Amsterdam – Mai 2014 – Studienfahrt

Dieser Blog ist ja eigentlich den Ausflügen gewidmet, die wir zu zweit erlebt haben. Die Fahrt nach Amsterdam machte ich allerdings alleine. Na gut, dass stimmt auch wieder nicht ganz, sie fand nämlich im Rahmen des 2. Studienjahres meiner Fachausbildung statt, so machten sich neben mir noch weitere 29 Studenten und 2 Dozenten auf den Weg. Die Eindrücke und Erlebnisse möchte ich aber trotzdem in unseren Blog mit aufnehmen.

Da wir uns die letzten 3 Jahre am Institut auch viel mit Kunstgeschichte auseinander gesetzt hatten, stand die Studienfahrt ganz unter dem Motto Kunst und Künstler. Der Schwerpunkt teilte sich auf Expressionismus und Kubismus auf. So war der Besuch von zahlreichen Kunstmuseen Hauptprogramm auf unserer Tour.

Am Dienstag, den 06.05.2014 trafen wir uns früh um 8 Uhr am Bahnhof. Von dort aus ging es erstmal nach München, wo wir unseren Tag mit dem Besuch des Lenbachhaus verbrachten. Vorallem die Werke von Franz Marc schauten wir uns genauer an und analysierten ‚Das Blaue Pferd I‘. Nach dem Besuch im Museum hatten wir Zeit München auf eigene Faust zu erkunden. In Kleingruppen ging es auf in das Stadtgetummel. Für uns war klar, was wir als erstes zu tun hatten, wir suchten erstmal ein paar Geocaches. Am Abend traf sich unsere Klasse wieder zu einem gemütlichen Essen beim Italiener, danach ging es gemeinsam in den Englischen Garten. Schließlich mussten wir noch die Zeit bis 22:00 Uhr tot schlagen, bis endlich unser Nachtzug(!) nach Amsterdam abfährt.
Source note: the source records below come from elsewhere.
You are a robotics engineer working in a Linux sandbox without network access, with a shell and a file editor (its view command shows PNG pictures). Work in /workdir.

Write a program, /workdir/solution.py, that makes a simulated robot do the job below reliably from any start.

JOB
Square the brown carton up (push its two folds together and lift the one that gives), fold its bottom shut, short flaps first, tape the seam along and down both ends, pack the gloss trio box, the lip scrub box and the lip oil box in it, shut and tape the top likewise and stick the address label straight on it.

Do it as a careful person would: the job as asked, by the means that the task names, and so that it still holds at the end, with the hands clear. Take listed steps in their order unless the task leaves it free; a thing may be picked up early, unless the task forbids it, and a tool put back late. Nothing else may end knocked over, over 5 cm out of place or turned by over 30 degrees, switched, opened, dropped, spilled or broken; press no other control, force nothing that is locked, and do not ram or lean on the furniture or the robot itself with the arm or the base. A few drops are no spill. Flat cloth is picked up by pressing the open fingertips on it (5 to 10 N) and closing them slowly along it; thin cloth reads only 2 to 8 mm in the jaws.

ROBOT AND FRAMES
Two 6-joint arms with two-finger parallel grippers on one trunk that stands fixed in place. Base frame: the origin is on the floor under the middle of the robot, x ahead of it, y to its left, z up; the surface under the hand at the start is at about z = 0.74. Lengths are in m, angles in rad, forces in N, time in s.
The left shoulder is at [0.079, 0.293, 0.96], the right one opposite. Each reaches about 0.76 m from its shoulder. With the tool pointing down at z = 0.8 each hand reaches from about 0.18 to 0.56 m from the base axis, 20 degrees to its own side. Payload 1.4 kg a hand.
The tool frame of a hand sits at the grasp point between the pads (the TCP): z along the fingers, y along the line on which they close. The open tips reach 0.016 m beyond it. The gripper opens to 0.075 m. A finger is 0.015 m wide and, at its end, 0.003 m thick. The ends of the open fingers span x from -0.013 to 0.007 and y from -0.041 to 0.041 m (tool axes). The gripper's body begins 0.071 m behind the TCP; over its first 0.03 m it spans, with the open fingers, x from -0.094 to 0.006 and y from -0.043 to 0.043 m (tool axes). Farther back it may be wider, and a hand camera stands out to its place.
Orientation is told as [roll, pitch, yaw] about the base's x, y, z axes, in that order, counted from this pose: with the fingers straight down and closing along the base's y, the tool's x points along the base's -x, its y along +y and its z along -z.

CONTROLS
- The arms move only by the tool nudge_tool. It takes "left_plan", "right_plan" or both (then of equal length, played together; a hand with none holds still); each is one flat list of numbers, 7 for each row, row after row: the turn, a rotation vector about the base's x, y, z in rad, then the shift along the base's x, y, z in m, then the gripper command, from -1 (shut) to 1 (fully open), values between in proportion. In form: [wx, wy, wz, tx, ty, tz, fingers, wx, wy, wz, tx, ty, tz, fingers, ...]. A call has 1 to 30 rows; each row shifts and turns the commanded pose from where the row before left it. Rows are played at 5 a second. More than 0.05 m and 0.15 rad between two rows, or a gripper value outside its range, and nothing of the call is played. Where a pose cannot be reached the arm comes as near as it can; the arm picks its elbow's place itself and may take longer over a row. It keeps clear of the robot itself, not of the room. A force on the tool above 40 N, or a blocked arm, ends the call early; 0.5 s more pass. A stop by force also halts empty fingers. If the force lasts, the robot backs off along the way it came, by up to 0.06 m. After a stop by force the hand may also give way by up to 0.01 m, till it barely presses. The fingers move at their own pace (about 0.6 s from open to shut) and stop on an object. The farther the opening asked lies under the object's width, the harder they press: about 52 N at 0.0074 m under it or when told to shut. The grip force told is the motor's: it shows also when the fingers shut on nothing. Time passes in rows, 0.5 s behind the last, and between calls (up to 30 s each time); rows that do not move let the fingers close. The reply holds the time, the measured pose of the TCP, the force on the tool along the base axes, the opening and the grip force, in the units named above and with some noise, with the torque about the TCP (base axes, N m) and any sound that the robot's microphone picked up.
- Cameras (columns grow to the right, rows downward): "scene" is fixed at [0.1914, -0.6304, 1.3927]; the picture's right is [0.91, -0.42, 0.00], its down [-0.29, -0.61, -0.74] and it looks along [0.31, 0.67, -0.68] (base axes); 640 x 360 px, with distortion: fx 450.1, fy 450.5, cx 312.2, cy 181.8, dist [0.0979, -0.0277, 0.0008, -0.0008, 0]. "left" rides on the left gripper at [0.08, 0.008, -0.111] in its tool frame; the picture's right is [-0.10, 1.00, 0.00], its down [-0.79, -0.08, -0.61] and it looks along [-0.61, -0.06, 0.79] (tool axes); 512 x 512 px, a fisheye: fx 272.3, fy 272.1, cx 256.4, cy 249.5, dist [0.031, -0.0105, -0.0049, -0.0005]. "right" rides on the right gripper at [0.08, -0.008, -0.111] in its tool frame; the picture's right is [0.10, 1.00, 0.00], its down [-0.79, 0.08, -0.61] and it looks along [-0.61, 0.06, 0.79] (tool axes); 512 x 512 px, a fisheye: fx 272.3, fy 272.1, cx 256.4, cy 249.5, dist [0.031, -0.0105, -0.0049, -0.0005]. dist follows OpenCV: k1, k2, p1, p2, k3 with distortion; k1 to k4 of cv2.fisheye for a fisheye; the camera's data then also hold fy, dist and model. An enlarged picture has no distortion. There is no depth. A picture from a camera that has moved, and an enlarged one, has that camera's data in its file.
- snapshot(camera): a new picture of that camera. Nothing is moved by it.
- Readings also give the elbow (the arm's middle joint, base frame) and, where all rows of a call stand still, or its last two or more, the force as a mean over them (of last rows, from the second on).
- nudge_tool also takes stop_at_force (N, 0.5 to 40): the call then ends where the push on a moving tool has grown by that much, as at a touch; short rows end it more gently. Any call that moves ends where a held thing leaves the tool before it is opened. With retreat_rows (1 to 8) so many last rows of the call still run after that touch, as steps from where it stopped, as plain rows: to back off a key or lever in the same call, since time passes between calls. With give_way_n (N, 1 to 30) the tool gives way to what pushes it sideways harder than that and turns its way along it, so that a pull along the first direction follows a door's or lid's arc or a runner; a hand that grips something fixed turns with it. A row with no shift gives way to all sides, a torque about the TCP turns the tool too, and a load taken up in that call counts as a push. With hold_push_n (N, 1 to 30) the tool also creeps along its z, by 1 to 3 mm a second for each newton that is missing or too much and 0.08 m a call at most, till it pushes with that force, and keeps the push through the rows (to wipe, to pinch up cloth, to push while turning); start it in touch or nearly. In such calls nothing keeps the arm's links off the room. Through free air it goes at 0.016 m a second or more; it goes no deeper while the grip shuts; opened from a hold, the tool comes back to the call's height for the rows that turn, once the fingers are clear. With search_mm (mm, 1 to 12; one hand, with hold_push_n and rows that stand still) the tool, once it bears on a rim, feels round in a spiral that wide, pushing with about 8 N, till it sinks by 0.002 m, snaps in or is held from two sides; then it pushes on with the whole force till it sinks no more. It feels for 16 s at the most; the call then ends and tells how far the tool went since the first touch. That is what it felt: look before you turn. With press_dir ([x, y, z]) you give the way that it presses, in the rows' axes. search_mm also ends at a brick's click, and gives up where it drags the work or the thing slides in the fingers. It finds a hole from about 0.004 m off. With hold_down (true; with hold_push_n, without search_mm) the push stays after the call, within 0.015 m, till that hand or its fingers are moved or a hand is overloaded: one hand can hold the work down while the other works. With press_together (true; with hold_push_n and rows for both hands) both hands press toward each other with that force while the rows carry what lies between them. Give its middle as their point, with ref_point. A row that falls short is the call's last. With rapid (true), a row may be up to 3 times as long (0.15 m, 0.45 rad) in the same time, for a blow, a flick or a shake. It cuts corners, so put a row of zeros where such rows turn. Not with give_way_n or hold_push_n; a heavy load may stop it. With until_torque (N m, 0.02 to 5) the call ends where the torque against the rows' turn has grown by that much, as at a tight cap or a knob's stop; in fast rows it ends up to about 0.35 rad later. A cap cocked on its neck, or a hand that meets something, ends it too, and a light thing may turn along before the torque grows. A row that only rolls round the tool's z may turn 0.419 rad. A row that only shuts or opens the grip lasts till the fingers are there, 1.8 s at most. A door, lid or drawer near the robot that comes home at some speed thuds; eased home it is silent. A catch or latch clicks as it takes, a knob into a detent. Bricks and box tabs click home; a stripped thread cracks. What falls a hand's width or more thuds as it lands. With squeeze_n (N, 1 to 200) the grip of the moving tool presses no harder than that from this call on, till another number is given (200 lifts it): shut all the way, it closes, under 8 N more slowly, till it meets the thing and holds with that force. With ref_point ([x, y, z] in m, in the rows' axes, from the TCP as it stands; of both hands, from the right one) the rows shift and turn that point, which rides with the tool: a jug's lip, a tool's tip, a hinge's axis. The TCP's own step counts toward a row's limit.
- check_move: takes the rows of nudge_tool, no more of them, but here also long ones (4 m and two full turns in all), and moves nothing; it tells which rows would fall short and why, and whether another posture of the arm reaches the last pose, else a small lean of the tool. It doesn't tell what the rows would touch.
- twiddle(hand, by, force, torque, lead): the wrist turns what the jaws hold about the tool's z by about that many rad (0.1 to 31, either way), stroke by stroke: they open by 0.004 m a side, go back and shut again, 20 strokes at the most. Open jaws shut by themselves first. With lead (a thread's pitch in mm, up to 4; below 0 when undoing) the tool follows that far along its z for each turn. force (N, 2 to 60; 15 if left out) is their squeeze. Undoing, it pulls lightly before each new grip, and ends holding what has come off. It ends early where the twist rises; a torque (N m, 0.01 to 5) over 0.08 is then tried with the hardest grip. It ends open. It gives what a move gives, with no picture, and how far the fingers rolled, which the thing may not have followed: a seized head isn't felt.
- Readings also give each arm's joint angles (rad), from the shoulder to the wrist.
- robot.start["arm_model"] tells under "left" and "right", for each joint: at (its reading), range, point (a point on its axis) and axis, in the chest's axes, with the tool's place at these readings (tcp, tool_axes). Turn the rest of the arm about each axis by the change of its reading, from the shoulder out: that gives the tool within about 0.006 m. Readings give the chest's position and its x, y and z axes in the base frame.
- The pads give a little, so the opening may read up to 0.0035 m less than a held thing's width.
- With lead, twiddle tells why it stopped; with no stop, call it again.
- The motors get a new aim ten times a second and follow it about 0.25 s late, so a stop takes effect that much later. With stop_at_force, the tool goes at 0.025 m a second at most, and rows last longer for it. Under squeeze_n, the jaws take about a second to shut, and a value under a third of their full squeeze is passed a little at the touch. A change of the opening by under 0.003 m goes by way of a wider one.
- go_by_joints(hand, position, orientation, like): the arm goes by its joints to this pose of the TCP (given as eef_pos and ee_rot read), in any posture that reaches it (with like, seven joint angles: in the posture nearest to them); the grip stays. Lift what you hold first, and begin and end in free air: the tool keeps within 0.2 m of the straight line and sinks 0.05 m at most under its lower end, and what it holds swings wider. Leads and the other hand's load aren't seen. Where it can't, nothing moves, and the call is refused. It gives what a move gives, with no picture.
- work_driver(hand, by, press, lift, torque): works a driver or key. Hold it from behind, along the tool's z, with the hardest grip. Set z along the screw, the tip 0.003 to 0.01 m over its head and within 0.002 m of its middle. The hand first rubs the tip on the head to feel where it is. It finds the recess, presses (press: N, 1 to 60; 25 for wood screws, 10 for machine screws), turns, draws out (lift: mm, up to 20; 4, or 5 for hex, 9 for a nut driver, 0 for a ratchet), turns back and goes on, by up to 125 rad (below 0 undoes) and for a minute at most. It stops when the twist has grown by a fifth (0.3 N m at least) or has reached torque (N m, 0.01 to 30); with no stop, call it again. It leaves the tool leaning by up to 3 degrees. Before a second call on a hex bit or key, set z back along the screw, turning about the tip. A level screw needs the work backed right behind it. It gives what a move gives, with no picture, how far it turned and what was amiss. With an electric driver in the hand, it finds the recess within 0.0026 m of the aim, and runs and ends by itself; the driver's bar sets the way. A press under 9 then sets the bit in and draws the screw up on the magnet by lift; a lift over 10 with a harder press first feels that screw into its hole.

22:30 Uhr. Alle Studierenden warteten auf den Nachtzug. Wir hatten ja keine Ahnung, auf was wir uns da eingelassen hatten! Die winzigen 6-er Abteile im Nachtzug waren schnell aufgeteilt. Da immer nur zwei in dem winzigen Gang in unserem Abteil stehen konnten, verschanzten sich die Restlichen in ihren Betten. In die oberen Schlafkojen kam man nur über eine kleine Leiter, die am Ende des Minigangs befestigt war. Die Koffer verstauten wir unter dem untersten Bett. So gut es eben ging, richteten wir unser Nachtquartier ein. Um 22:50 Uhr setzte sich der Zug dann endlich in Bewegung. Zumindest für einige Meter, da gleich nach der Losfahrt ein Bremstest gemacht wurde. Zum Glück sind wir bei der Wucht nicht aus den Betten gefallen. Mehr schlecht als recht schliefen wir irgendwann nach Mitternacht ein. Doch die Zuggeräusche, einsteigende Personen und Laute aus den Nachbarkabinen trugen nicht gerade für einen angenehmen Schlaf bei. Ich konnte sehr schlecht schlafen und wachte immer wieder auf, so stieg ich nachts aus meinem Bett aus der 2. Etage aus um mir die Füße zu vertreten. Das Wiederhochklettern zu meinem Schlafplatz gestaltete sich aber abenteuerlicher als gedacht. Die Leiter zu den Betten ist nämlich nur eingehängt, so sorgte ich mitten in der Nacht für eine lustige Einlage für meine halbschläfrigen Abteilgenossen, wie ich in Zeitlupe und das Metall festumklammernd mit der Leiter nach hinten fiel.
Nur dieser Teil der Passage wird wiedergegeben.